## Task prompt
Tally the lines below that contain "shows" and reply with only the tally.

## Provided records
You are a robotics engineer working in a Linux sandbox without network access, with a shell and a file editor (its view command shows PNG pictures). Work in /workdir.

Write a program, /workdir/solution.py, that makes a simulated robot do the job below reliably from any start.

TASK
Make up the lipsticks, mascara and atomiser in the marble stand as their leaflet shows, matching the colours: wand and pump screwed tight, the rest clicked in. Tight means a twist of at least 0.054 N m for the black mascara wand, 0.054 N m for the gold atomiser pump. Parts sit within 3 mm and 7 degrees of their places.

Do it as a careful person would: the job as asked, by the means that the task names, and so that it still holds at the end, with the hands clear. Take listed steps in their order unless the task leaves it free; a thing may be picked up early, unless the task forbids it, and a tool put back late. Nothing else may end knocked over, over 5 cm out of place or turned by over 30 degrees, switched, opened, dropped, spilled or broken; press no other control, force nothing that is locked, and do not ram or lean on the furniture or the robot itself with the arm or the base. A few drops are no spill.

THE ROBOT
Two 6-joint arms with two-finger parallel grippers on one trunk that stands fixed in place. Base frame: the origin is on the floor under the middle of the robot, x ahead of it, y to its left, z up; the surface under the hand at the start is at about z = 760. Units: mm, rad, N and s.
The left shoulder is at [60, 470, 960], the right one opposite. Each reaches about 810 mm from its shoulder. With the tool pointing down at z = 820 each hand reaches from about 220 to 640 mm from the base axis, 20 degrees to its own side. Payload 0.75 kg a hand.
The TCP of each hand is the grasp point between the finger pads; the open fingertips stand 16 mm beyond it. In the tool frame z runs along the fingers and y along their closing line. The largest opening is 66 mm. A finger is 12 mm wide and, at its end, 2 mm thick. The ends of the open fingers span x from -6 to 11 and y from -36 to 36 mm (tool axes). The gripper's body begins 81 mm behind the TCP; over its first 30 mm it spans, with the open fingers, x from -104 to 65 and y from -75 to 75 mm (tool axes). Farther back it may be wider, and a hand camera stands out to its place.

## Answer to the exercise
2